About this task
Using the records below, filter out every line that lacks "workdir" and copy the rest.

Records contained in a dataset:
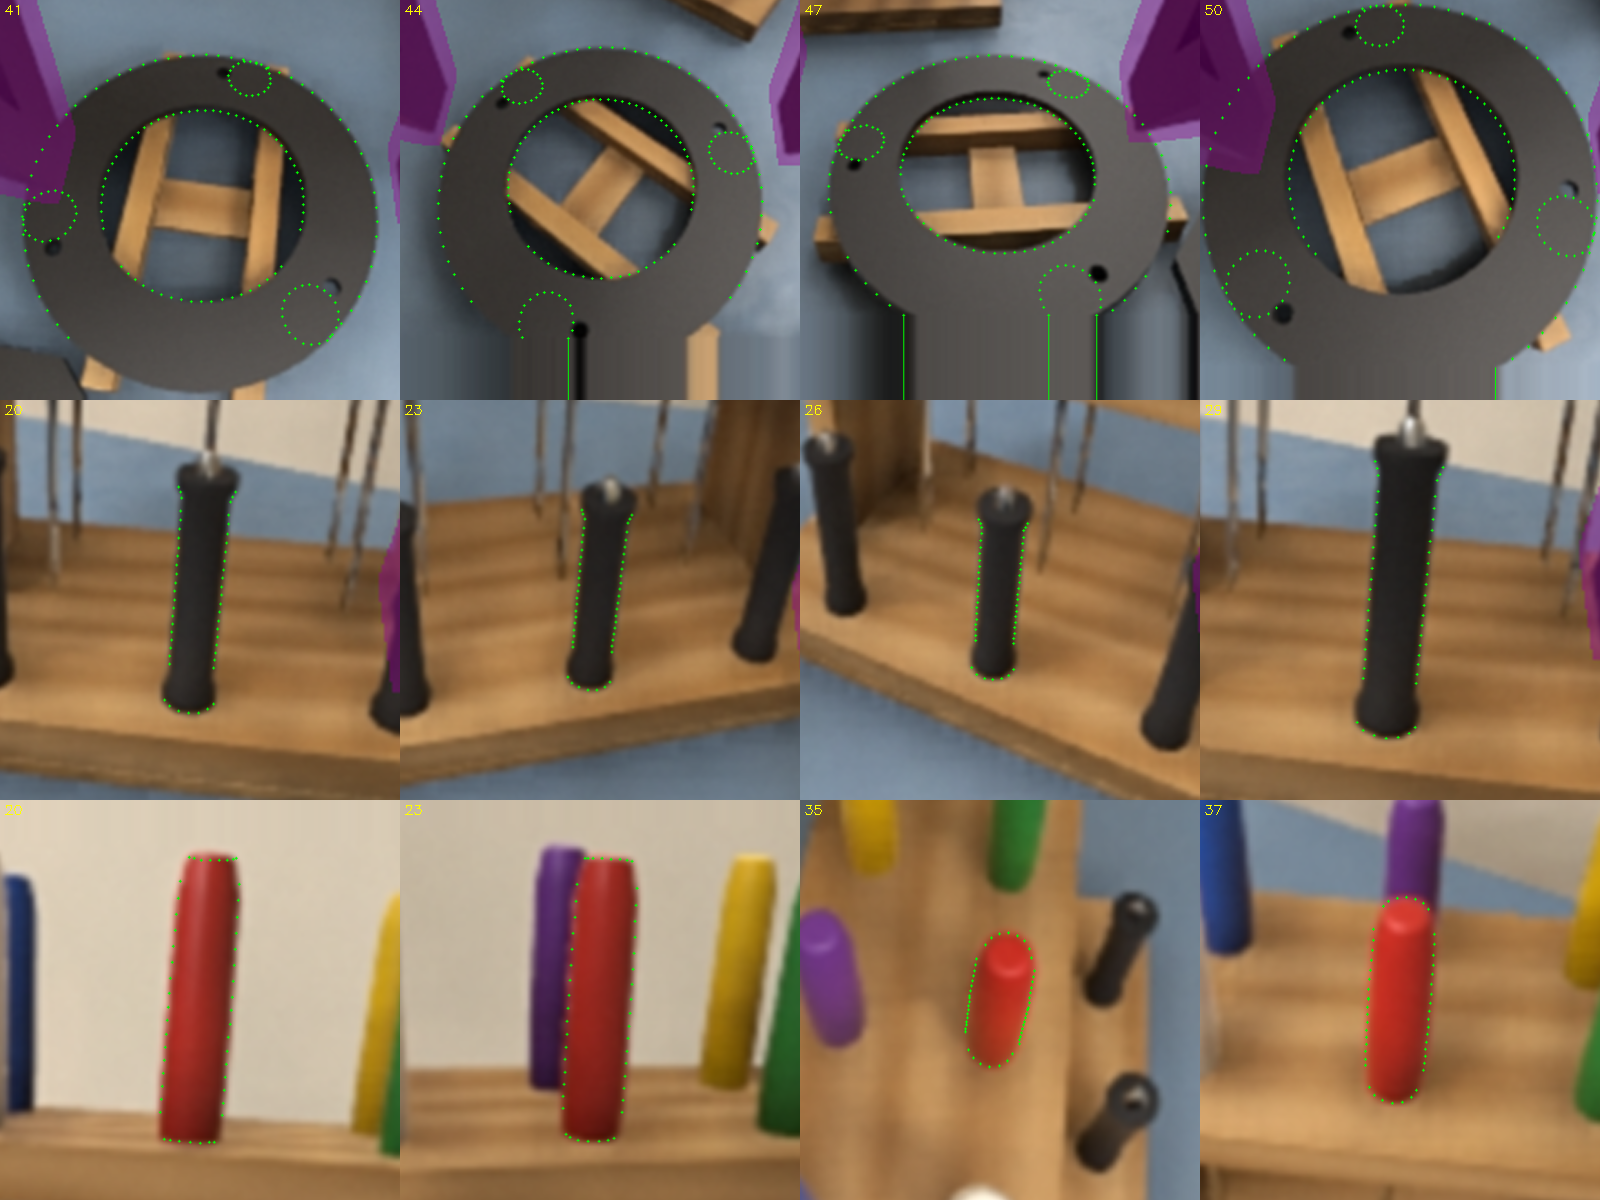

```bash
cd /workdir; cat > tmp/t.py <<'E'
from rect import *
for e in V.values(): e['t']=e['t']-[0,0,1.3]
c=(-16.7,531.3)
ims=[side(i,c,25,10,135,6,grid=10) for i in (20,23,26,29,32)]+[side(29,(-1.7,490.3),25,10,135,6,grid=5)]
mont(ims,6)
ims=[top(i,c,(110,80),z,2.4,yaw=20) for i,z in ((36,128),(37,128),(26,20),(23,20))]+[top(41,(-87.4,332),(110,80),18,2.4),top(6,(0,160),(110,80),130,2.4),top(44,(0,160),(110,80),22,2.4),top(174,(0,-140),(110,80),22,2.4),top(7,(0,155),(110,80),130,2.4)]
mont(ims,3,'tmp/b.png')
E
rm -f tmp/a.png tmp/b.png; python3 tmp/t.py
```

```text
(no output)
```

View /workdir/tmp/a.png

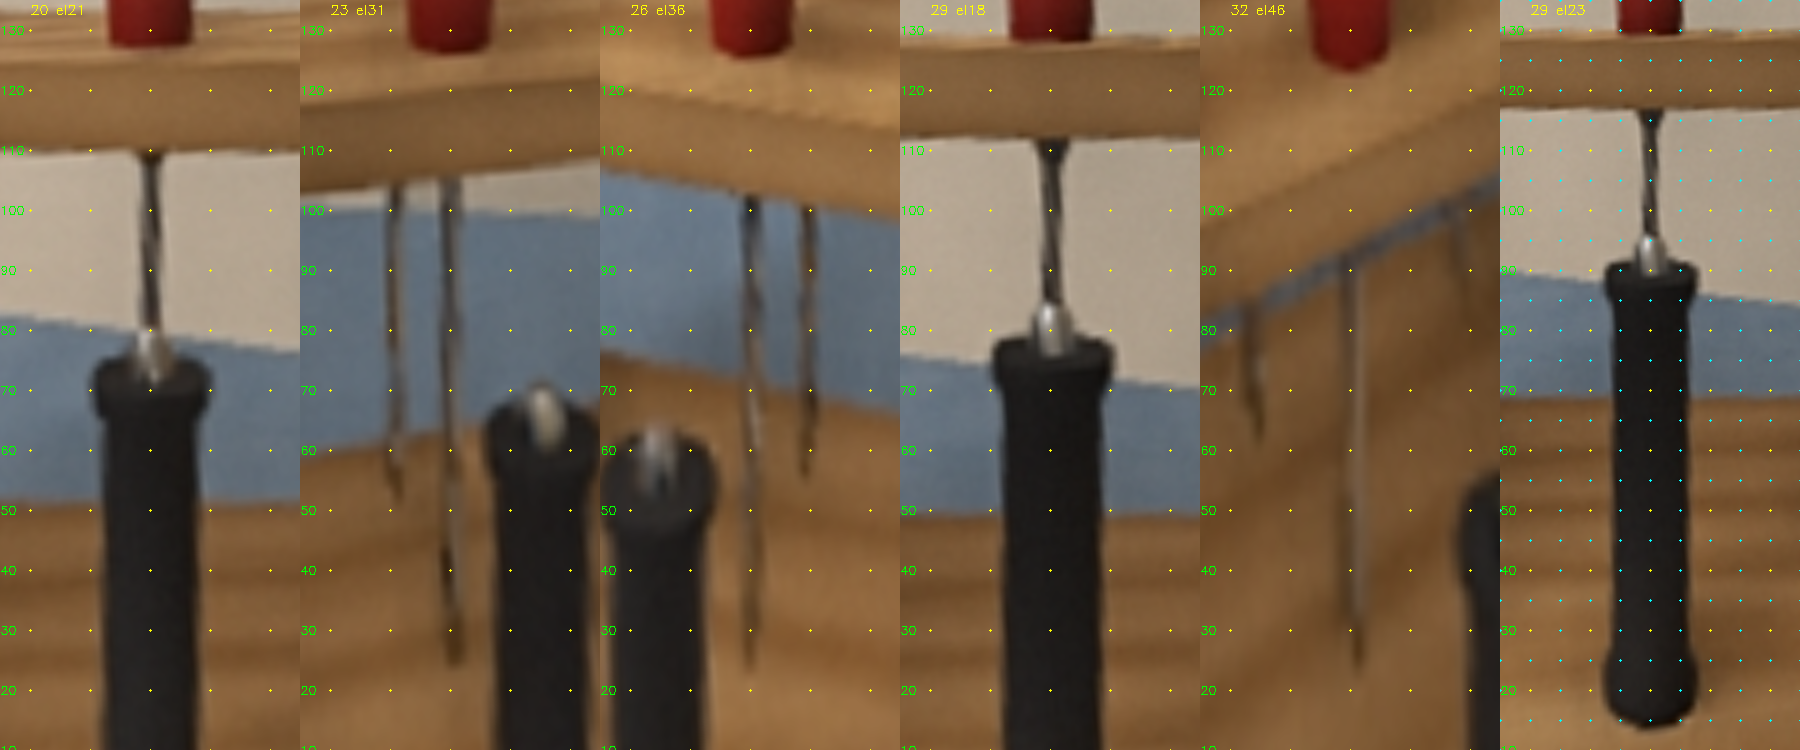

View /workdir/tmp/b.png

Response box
cd /workdir; cat > tmp/t.py <<'E'
View /workdir/tmp/a.png
View /workdir/tmp/b.png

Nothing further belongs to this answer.